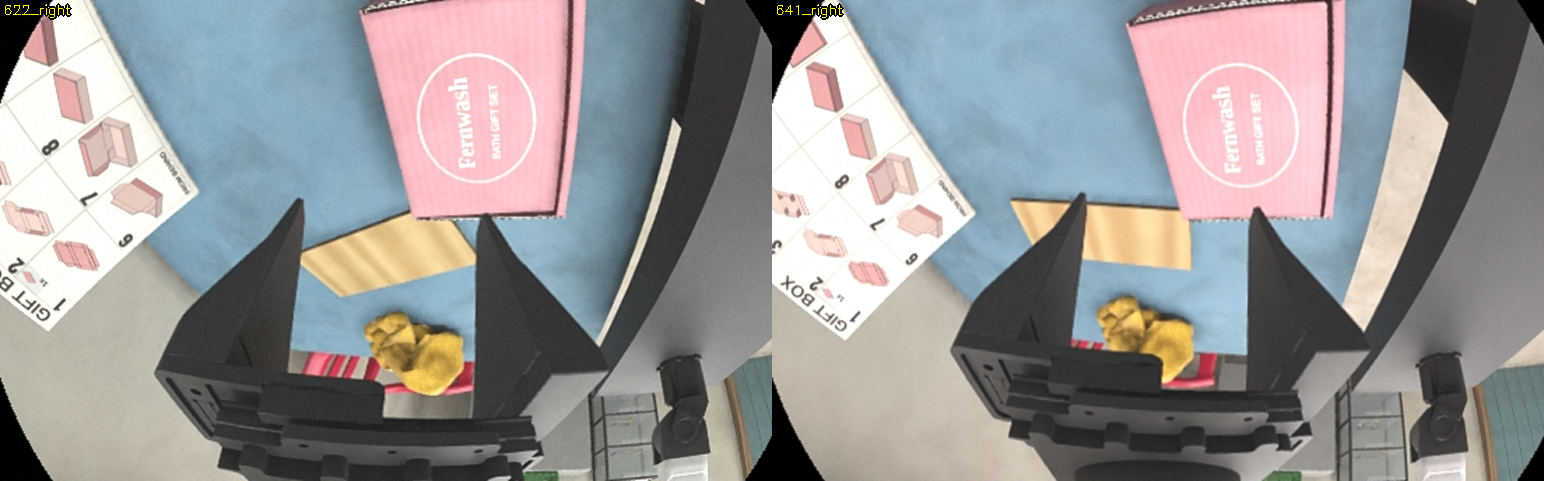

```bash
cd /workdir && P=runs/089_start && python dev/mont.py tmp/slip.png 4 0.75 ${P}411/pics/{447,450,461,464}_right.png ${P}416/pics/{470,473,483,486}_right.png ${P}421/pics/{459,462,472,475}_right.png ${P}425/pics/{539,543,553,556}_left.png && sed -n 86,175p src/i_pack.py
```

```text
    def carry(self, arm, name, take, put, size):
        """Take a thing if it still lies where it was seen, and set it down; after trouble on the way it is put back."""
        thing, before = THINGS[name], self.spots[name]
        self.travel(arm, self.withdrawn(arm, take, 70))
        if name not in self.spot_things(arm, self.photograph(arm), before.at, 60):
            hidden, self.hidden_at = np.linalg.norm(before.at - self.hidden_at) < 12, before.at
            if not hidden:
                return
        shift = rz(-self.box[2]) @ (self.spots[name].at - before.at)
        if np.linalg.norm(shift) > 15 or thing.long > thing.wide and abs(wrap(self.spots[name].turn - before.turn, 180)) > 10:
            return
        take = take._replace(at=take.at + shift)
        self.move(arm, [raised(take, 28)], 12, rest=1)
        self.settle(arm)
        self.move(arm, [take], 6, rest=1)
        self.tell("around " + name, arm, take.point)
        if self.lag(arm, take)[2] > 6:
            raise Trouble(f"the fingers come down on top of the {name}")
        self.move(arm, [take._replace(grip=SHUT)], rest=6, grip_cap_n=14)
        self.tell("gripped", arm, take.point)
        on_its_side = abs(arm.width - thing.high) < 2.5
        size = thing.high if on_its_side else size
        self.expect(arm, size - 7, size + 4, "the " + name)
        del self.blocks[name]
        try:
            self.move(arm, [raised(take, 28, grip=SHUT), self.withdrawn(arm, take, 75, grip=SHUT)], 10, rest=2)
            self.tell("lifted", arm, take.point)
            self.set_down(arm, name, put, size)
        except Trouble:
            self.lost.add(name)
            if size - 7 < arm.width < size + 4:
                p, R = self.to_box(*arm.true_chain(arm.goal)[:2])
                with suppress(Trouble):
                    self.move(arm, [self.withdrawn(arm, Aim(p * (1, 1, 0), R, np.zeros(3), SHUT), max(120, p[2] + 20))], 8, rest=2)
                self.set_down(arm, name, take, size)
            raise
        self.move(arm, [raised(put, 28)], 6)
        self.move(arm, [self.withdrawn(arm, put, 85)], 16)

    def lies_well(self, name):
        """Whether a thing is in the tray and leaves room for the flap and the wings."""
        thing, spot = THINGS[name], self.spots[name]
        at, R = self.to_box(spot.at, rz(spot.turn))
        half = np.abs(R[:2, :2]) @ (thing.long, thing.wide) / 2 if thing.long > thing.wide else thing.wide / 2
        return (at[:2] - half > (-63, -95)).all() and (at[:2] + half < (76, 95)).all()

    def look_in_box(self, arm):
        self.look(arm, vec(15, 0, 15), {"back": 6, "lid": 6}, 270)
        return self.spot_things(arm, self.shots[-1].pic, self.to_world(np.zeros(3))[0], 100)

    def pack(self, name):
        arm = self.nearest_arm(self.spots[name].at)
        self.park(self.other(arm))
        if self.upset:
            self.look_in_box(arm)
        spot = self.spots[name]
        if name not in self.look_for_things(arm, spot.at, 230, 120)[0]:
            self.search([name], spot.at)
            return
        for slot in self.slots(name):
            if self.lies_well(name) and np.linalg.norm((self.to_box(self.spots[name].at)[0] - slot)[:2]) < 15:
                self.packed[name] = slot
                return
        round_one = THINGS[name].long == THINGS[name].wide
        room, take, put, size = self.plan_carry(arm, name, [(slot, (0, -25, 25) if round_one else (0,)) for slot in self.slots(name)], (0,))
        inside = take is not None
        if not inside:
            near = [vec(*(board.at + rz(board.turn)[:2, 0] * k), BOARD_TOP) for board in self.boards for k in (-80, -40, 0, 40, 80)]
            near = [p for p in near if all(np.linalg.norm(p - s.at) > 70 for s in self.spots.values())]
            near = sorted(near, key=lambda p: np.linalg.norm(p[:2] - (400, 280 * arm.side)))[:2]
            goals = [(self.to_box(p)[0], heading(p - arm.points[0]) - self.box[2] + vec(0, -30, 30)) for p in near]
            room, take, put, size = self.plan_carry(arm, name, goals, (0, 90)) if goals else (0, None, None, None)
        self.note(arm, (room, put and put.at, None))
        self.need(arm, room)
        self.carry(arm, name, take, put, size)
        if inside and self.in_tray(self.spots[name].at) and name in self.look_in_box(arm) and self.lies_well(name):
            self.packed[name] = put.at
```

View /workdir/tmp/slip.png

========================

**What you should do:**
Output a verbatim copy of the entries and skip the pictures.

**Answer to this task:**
```bash
cd /workdir && P=runs/089_start && python dev/mont.py tmp/slip.png 4 0.75 ${P}411/pics/{447,450,461,464}_right.png ${P}416/pics/{470,473,483,486}_right.png ${P}421/pics/{459,462,472,475}_right.png ${P}425/pics/{539,543,553,556}_left.png && sed -n 86,175p src/i_pack.py
```

```text
    def carry(self, arm, name, take, put, size):
        """Take a thing if it still lies where it was seen, and set it down; after trouble on the way it is put back."""
        thing, before = THINGS[name], self.spots[name]
        self.travel(arm, self.withdrawn(arm, take, 70))
        if name not in self.spot_things(arm, self.photograph(arm), before.at, 60):
            hidden, self.hidden_at = np.linalg.norm(before.at - self.hidden_at) < 12, before.at
            if not hidden:
                return
        shift = rz(-self.box[2]) @ (self.spots[name].at - before.at)
        if np.linalg.norm(shift) > 15 or thing.long > thing.wide and abs(wrap(self.spots[name].turn - before.turn, 180)) > 10:
            return
        take = take._replace(at=take.at + shift)
        self.move(arm, [raised(take, 28)], 12, rest=1)
        self.settle(arm)
        self.move(arm, [take], 6, rest=1)
        self.tell("around " + name, arm, take.point)
        if self.lag(arm, take)[2] > 6:
            raise Trouble(f"the fingers come down on top of the {name}")
        self.move(arm, [take._replace(grip=SHUT)], rest=6, grip_cap_n=14)
        self.tell("gripped", arm, take.point)
        on_its_side = abs(arm.width - thing.high) < 2.5
        size = thing.high if on_its_side else size
        self.expect(arm, size - 7, size + 4, "the " + name)
        del self.blocks[name]
        try:
            self.move(arm, [raised(take, 28, grip=SHUT), self.withdrawn(arm, take, 75, grip=SHUT)], 10, rest=2)
            self.tell("lifted", arm, take.point)
            self.set_down(arm, name, put, size)
        except Trouble:
            self.lost.add(name)
            if size - 7 < arm.width < size + 4:
                p, R = self.to_box(*arm.true_chain(arm.goal)[:2])
                with suppress(Trouble):
                    self.move(arm, [self.withdrawn(arm, Aim(p * (1, 1, 0), R, np.zeros(3), SHUT), max(120, p[2] + 20))], 8, rest=2)
                self.set_down(arm, name, take, size)
            raise
        self.move(arm, [raised(put, 28)], 6)
        self.move(arm, [self.withdrawn(arm, put, 85)], 16)

    def lies_well(self, name):
        """Whether a thing is in the tray and leaves room for the flap and the wings."""
        thing, spot = THINGS[name], self.spots[name]
        at, R = self.to_box(spot.at, rz(spot.turn))
        half = np.abs(R[:2, :2]) @ (thing.long, thing.wide) / 2 if thing.long > thing.wide else thing.wide / 2
        return (at[:2] - half > (-63, -95)).all() and (at[:2] + half < (76, 95)).all()

    def look_in_box(self, arm):
        self.look(arm, vec(15, 0, 15), {"back": 6, "lid": 6}, 270)
        return self.spot_things(arm, self.shots[-1].pic, self.to_world(np.zeros(3))[0], 100)

    def pack(self, name):
        arm = self.nearest_arm(self.spots[name].at)
        self.park(self.other(arm))
        if self.upset:
            self.look_in_box(arm)
        spot = self.spots[name]
        if name not in self.look_for_things(arm, spot.at, 230, 120)[0]:
            self.search([name], spot.at)
            return
        for slot in self.slots(name):
            if self.lies_well(name) and np.linalg.norm((self.to_box(self.spots[name].at)[0] - slot)[:2]) < 15:
                self.packed[name] = slot
                return
        round_one = THINGS[name].long == THINGS[name].wide
        room, take, put, size = self.plan_carry(arm, name, [(slot, (0, -25, 25) if round_one else (0,)) for slot in self.slots(name)], (0,))
        inside = take is not None
        if not inside:
            near = [vec(*(board.at + rz(board.turn)[:2, 0] * k), BOARD_TOP) for board in self.boards for k in (-80, -40, 0, 40, 80)]
            near = [p for p in near if all(np.linalg.norm(p - s.at) > 70 for s in self.spots.values())]
            near = sorted(near, key=lambda p: np.linalg.norm(p[:2] - (400, 280 * arm.side)))[:2]
            goals = [(self.to_box(p)[0], heading(p - arm.points[0]) - self.box[2] + vec(0, -30, 30)) for p in near]
            room, take, put, size = self.plan_carry(arm, name, goals, (0, 90)) if goals else (0, None, None, None)
        self.note(arm, (room, put and put.at, None))
        self.need(arm, room)
        self.carry(arm, name, take, put, size)
        if inside and self.in_tray(self.spots[name].at) and name in self.look_in_box(arm) and self.lies_well(name):
            self.packed[name] = put.at
```

View /workdir/tmp/slip.png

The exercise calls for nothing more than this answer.